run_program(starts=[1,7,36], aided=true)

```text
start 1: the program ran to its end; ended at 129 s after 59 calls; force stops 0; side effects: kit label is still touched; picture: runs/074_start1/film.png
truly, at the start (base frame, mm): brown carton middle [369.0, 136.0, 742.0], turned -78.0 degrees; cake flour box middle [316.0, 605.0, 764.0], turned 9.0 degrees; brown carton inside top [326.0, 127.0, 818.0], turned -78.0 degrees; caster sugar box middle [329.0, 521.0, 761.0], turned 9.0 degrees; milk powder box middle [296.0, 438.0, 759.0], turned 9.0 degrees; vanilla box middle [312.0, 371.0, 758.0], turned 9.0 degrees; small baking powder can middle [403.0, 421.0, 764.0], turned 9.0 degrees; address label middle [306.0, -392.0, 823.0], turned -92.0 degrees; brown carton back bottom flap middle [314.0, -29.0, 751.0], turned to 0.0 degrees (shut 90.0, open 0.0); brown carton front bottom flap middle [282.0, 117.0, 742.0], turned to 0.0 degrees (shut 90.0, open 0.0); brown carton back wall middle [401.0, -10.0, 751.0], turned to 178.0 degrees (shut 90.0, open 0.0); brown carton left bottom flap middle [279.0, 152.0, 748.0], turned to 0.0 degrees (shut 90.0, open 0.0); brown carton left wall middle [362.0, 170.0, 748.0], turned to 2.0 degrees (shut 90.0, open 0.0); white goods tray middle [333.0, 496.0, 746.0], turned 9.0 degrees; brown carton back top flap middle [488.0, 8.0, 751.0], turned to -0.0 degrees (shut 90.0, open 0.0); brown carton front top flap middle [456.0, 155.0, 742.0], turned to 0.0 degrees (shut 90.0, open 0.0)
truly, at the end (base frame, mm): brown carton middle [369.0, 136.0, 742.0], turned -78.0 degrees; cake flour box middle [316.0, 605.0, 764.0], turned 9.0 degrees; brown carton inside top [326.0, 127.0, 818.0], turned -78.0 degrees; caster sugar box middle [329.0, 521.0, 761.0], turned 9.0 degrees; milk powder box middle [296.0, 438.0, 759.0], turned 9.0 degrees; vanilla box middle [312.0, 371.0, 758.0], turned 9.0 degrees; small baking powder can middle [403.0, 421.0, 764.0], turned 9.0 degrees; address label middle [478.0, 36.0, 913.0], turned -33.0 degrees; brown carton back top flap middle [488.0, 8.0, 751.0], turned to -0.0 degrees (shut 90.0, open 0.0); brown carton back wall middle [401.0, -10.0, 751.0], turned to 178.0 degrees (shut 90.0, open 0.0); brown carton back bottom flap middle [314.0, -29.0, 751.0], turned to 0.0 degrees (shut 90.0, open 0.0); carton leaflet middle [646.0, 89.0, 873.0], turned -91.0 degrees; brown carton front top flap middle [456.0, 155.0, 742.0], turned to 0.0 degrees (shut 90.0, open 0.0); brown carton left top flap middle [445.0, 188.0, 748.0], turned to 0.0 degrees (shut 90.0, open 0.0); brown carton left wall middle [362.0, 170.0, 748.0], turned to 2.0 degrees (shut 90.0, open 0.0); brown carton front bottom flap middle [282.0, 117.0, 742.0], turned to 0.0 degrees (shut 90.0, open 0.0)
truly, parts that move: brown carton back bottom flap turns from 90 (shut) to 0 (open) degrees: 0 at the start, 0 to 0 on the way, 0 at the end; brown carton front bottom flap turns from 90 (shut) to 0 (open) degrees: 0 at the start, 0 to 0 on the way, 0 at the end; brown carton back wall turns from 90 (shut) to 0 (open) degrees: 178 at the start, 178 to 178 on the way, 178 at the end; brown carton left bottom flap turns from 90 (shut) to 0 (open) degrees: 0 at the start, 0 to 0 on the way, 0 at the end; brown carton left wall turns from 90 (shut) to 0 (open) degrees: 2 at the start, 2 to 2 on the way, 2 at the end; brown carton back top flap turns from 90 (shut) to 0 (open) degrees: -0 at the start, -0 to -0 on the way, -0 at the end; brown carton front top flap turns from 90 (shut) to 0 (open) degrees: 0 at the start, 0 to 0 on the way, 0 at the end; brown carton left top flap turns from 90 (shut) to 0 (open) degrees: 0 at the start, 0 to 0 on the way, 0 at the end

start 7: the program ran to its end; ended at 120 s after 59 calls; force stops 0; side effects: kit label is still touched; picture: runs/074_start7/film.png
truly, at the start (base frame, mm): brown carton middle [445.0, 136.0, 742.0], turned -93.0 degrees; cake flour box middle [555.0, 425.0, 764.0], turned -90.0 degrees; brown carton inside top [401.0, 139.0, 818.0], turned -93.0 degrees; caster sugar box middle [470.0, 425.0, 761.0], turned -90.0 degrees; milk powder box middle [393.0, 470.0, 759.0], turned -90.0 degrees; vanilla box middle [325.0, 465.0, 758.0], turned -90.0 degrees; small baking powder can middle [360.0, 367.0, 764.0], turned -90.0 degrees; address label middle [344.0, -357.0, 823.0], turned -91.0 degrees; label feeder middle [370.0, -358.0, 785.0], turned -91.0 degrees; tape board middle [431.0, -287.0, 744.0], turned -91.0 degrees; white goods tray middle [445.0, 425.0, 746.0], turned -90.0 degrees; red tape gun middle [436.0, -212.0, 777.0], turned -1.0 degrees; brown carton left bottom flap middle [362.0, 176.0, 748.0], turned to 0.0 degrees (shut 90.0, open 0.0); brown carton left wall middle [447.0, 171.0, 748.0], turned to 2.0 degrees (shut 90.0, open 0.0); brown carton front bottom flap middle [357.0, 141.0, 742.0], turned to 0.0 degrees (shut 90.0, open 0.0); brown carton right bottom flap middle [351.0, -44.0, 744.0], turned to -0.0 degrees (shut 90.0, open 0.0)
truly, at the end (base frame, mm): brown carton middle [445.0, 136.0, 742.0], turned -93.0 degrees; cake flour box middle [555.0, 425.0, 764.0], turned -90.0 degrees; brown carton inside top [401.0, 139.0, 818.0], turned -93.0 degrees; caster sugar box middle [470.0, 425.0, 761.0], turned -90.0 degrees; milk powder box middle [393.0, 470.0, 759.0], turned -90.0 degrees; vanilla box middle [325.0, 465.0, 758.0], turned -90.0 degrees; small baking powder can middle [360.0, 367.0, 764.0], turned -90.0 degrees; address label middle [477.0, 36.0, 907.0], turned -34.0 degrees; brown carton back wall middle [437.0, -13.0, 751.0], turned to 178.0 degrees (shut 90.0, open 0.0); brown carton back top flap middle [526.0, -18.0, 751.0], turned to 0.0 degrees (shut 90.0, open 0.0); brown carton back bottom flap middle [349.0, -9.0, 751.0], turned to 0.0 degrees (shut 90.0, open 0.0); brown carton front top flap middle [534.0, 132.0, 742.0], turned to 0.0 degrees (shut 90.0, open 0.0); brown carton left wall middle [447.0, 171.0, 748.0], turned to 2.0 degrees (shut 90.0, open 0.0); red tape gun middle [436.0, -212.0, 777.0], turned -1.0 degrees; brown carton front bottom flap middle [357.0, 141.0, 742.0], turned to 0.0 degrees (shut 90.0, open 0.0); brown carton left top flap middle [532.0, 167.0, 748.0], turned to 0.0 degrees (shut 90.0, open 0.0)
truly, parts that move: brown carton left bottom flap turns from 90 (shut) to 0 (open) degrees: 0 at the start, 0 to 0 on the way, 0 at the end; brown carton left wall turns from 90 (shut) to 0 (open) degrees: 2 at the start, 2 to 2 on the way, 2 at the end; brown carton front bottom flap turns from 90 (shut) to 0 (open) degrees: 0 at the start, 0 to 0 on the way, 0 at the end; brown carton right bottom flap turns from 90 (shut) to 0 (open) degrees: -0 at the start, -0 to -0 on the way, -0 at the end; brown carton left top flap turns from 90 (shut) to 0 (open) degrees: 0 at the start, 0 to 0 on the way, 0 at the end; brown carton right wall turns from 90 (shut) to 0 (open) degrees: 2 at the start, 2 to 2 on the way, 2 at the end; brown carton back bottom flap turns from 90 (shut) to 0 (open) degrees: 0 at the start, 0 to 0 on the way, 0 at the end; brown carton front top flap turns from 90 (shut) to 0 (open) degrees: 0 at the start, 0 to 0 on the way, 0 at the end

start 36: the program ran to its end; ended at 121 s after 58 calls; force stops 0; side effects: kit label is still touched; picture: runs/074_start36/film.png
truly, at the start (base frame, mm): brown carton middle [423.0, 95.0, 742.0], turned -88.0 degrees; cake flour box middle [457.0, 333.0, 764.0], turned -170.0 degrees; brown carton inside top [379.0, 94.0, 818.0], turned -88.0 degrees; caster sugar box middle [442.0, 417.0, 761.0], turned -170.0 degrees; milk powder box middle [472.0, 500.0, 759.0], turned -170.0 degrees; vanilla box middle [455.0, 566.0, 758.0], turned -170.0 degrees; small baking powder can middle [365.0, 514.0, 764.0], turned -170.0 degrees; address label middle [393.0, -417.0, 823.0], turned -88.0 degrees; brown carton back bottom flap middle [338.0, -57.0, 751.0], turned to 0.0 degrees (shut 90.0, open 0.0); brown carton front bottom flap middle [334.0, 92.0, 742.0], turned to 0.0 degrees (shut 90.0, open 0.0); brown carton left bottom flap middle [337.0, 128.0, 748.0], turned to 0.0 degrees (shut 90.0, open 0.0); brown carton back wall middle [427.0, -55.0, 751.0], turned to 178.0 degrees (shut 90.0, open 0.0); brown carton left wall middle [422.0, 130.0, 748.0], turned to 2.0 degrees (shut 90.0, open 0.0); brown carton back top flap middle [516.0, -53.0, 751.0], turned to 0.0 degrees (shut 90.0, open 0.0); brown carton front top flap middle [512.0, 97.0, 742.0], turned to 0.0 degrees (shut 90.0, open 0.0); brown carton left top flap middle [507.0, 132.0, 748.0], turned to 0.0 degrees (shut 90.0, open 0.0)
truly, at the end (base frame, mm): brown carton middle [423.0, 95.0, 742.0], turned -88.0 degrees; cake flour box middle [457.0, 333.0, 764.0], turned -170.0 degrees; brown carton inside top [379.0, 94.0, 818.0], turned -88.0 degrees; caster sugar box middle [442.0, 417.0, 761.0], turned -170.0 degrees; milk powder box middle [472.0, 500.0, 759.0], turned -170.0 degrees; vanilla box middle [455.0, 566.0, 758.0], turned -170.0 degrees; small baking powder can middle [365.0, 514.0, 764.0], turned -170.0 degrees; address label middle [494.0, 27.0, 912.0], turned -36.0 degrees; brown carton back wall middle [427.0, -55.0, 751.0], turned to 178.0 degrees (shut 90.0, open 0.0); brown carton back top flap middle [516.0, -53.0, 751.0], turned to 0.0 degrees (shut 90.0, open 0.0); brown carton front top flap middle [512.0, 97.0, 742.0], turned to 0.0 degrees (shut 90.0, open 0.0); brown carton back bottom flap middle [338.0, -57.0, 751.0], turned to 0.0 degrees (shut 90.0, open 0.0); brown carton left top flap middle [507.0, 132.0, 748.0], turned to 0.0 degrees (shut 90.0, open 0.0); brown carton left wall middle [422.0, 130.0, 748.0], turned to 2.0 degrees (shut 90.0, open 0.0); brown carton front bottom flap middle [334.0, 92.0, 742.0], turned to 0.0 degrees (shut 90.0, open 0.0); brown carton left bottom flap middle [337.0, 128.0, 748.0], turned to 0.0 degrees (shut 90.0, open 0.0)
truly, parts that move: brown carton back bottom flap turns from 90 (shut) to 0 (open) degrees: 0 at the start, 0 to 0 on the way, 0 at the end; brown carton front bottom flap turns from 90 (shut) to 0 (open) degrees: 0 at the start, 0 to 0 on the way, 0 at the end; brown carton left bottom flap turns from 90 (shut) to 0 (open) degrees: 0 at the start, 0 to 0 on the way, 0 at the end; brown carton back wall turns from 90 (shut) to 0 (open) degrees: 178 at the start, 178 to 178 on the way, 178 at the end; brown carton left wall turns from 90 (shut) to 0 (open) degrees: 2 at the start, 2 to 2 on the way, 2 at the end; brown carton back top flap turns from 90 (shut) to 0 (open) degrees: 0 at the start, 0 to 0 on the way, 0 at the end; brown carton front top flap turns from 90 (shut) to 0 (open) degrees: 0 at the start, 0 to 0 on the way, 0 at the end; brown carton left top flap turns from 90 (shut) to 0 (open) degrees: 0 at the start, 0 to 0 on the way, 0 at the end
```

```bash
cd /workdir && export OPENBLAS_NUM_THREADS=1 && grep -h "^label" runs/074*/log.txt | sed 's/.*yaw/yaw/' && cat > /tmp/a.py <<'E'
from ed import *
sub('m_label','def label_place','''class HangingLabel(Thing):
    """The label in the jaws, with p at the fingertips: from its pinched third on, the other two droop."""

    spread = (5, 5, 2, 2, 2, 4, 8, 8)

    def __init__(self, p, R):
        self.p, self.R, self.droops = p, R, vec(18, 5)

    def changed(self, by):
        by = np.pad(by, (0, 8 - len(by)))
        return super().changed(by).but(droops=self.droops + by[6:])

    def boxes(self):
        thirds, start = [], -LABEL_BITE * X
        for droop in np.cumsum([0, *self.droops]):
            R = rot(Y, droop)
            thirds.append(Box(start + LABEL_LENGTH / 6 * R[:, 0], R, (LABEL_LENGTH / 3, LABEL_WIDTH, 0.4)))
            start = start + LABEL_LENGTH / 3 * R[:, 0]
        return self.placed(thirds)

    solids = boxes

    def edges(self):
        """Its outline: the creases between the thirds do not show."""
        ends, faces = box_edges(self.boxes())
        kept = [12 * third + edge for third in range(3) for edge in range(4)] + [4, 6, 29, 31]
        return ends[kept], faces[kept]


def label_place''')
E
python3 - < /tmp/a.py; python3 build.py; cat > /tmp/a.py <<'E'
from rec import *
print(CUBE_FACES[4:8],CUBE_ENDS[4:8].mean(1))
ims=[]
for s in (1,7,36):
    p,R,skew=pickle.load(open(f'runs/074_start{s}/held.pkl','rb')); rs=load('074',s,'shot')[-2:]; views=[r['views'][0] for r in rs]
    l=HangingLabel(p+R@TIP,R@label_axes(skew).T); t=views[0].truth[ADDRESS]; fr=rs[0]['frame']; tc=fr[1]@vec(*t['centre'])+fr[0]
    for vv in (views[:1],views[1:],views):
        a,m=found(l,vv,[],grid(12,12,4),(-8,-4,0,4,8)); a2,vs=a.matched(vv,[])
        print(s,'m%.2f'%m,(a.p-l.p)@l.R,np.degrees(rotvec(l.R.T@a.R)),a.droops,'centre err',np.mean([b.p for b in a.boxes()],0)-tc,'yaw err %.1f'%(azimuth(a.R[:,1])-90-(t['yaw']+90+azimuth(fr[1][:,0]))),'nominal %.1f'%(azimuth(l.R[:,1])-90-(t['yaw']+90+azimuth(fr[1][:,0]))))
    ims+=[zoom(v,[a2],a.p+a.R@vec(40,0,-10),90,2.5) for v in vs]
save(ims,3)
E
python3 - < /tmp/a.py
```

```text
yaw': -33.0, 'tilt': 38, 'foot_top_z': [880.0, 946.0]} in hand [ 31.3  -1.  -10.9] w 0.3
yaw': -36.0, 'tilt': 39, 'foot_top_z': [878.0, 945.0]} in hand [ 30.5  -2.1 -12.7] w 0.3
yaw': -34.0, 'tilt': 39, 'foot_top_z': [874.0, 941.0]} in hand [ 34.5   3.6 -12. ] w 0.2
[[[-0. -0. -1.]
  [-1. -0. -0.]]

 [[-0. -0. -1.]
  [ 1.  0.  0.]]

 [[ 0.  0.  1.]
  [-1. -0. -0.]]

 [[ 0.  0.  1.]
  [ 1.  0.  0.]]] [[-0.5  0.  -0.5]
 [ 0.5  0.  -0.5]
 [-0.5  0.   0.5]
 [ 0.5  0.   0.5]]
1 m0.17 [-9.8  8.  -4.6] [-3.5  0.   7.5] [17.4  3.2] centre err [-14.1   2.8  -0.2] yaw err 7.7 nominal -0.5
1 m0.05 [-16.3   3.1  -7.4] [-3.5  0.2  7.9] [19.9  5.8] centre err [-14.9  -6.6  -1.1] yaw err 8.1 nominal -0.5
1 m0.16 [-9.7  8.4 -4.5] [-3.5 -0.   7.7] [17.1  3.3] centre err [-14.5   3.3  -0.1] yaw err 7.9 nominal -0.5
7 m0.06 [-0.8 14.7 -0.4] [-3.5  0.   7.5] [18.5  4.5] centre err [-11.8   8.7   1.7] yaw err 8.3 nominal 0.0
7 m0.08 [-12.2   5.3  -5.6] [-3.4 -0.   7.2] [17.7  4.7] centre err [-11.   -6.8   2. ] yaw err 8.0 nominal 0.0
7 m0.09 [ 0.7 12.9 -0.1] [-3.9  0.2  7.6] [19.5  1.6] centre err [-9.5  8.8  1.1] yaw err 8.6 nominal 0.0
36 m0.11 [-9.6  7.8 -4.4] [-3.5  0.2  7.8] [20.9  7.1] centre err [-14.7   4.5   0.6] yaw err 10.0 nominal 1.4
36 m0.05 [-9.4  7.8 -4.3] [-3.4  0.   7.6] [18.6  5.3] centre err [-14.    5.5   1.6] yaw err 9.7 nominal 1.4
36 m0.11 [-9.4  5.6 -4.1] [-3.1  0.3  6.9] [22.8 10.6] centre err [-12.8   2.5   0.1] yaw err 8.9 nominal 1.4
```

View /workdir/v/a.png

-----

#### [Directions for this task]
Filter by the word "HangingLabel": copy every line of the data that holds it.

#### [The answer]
sub('m_label','def label_place','''class HangingLabel(Thing):
    l=HangingLabel(p+R@TIP,R@label_axes(skew).T); t=views[0].truth[ADDRESS]; fr=rs[0]['frame']; tc=fr[1]@vec(*t['centre'])+fr[0]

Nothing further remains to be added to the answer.